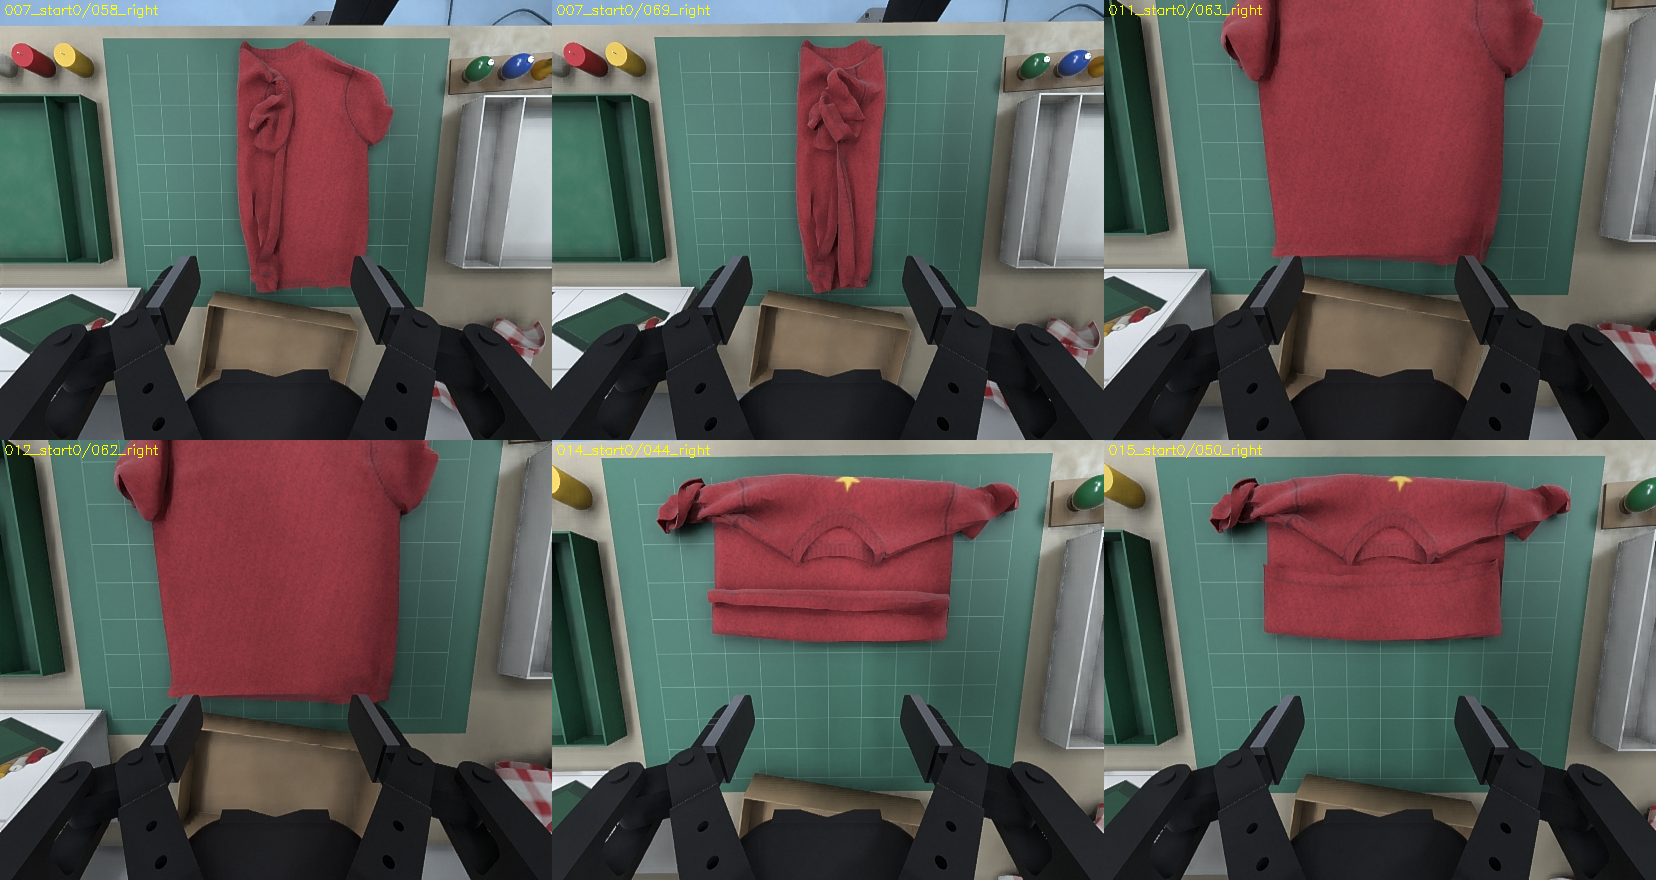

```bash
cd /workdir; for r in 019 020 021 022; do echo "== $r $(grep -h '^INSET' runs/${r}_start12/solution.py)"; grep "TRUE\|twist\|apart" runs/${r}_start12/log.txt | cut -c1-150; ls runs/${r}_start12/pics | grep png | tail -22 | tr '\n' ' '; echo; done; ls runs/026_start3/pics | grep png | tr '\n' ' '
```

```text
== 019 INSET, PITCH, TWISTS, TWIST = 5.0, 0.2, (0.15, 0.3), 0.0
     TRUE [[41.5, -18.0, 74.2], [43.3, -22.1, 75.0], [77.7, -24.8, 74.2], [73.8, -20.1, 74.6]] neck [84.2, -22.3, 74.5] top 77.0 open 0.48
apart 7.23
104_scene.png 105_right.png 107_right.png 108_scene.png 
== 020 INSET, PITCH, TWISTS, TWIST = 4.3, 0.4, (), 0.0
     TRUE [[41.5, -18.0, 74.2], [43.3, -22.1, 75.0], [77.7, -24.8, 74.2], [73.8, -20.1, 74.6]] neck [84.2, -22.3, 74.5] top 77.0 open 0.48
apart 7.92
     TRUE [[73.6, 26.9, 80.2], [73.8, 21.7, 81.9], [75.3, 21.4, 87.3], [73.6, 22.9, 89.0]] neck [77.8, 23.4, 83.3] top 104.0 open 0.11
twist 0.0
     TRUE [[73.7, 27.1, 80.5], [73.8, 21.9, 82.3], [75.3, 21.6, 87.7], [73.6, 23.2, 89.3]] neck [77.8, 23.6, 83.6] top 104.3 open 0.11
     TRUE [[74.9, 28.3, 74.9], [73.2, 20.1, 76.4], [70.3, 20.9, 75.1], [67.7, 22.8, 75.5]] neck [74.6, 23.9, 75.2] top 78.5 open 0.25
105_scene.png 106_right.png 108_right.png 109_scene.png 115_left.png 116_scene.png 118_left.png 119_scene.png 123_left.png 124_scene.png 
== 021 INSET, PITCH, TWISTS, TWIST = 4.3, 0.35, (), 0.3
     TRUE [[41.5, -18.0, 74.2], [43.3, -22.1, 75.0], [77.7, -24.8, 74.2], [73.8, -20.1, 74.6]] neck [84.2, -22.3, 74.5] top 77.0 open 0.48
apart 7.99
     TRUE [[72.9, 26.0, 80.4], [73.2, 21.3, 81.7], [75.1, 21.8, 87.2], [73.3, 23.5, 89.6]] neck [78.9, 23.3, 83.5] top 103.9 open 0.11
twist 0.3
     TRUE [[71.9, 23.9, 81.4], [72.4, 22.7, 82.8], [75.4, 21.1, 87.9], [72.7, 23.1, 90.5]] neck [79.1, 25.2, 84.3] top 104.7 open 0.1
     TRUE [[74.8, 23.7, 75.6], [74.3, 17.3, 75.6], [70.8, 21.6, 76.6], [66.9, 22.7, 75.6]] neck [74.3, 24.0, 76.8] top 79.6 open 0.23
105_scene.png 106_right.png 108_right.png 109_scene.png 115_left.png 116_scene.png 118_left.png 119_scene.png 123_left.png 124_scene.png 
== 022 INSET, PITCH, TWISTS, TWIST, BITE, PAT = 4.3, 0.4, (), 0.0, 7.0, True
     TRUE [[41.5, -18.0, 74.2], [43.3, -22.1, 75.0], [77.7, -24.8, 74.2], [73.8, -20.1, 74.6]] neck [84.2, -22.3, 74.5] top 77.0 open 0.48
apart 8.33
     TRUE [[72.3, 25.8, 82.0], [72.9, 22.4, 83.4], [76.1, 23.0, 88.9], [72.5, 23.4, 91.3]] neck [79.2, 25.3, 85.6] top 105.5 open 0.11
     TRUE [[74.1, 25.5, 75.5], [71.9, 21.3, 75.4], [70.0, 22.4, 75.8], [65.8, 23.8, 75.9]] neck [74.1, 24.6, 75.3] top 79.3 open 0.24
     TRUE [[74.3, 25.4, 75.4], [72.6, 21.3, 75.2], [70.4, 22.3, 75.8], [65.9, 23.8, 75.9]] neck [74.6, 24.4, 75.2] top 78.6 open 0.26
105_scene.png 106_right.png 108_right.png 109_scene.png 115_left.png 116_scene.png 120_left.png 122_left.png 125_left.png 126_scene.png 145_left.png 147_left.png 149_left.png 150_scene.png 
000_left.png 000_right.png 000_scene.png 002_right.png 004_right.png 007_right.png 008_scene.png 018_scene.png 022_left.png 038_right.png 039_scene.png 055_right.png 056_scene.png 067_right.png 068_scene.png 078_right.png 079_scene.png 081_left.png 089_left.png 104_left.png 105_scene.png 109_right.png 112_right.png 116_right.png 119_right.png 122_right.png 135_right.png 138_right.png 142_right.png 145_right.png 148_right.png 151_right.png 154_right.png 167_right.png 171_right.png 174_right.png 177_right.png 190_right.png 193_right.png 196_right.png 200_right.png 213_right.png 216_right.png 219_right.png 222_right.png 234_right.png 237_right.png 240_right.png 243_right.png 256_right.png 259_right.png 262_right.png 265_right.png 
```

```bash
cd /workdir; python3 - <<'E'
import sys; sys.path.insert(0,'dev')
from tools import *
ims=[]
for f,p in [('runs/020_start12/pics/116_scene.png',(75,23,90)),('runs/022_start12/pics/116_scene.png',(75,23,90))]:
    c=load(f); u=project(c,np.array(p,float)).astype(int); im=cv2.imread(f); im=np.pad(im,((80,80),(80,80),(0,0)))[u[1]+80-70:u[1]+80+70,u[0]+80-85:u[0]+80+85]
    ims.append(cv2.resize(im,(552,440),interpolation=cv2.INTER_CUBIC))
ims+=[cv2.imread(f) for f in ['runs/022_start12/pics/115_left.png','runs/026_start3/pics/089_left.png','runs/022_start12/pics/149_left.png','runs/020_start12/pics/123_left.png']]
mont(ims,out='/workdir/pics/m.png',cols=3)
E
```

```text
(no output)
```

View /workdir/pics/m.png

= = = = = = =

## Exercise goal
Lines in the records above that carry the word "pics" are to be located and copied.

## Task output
cd /workdir; for r in 019 020 021 022; do echo "== $r $(grep -h '^INSET' runs/${r}_start12/solution.py)"; grep "TRUE\|twist\|apart" runs/${r}_start12/log.txt | cut -c1-150; ls runs/${r}_start12/pics | grep png | tail -22 | tr '\n' ' '; echo; done; ls runs/026_start3/pics | grep png | tr '\n' ' '
for f,p in [('runs/020_start12/pics/116_scene.png',(75,23,90)),('runs/022_start12/pics/116_scene.png',(75,23,90))]:
ims+=[cv2.imread(f) for f in ['runs/022_start12/pics/115_left.png','runs/026_start3/pics/089_left.png','runs/022_start12/pics/149_left.png','runs/020_start12/pics/123_left.png']]
mont(ims,out='/workdir/pics/m.png',cols=3)
View /workdir/pics/m.png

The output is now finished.